Gostemos ou não, argumentei então, não é incomum encontrar serviços de atenção primária (incluindo os baseados em igrejas) sobrecarregados por pedidos de ajuda ou por atrasos no processamento e na concessão dos mesmos. E, ao mesmo tempo, encontramos "voluntários" frequentemente desanimados e esgotados pelo desamparo que esses procedimentos e atrasos geram, bem como pessoas que mendigam nas portas das igrejas por rotina, desespero ou coagidas por máfias e familiares, por não terem outra opção ou, simplesmente, por não aceitarem qualquer tipo de compensação pela ajuda de que necessitam. Esta é uma das duras faces — embora não a única — que aqueles que têm contato direto e desconhecido com a pobreza têm de suportar.

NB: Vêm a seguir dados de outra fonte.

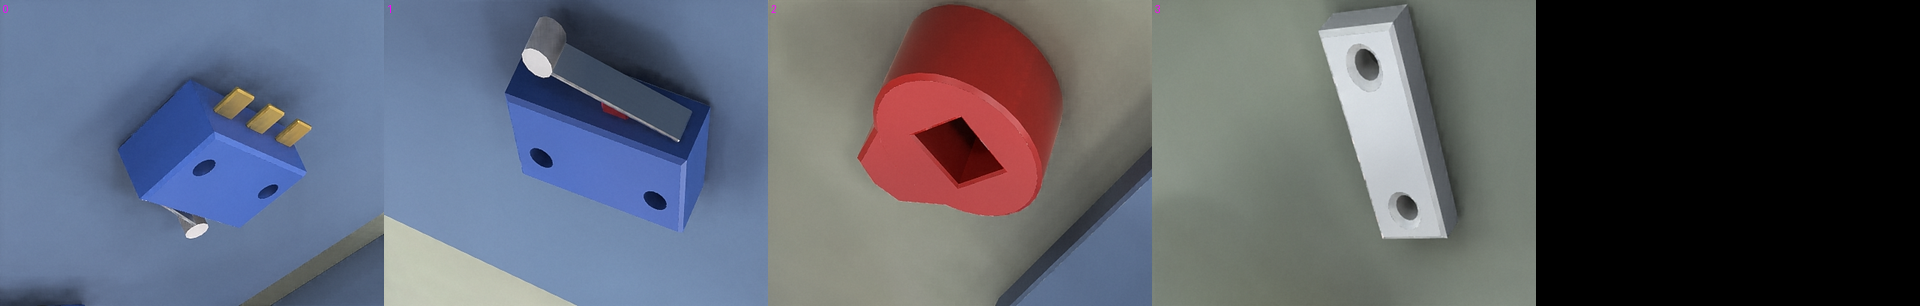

Entendo que, nesta ou em situações semelhantes, as pessoas insistem que a maneira mais "eficaz" de ajudar é por meio da Caritas, mas jamais direi que não devemos dar esmola a quem pede. Tento evitar dar esmola, mas não consigo. Não tenho coragem de pregar que Deus se identifica com os pobres e negar-lhes ajuda — especialmente se for urgente — apesar de colaborar com a Caritas e outras organizações. Nesse caso, prefiro pecar pelo "fazer o bem".
Creio que este é o preço que tenho que pagar por não “desviar” a misericórdia, sabendo que por mais gestos de gratuidade que tenhamos com eles, eles não equivalem a tudo o que nós, cristãos, somos obrigados a fazer, simplesmente por o sermos: “Os pobres têm apenas uma razão para que lhes façais o bem”, assinala Domingo Soto, “que estão na pobreza e na necessidade; não lhes peçais nenhuma outra conta. Mesmo que sejam homens terríveis nos seus hábitos, se tiverem fome, deveis dar-lhes de comer. Assim nos admoestou o Nosso Redentor a sermos como o seu Pai, que sem distinção faz nascer o sol igualmente para os bons e para os maus”.
Mas essa forte ênfase na identificação de Jesus com os pobres — característica do frade dominicano — coexiste com o reconhecimento do destino universal dos bens, embora esta não seja a chave mais definitiva para sua contribuição: "os ricos", lembra ele, "devem ser tidos e estimados por pessoas cruéis e infiéis, que, tendo recebido de Deus tantos bens para serem compartilhados com seus irmãos, se levantaram para apoderar-se deles, quebrando a fé que devem a Deus".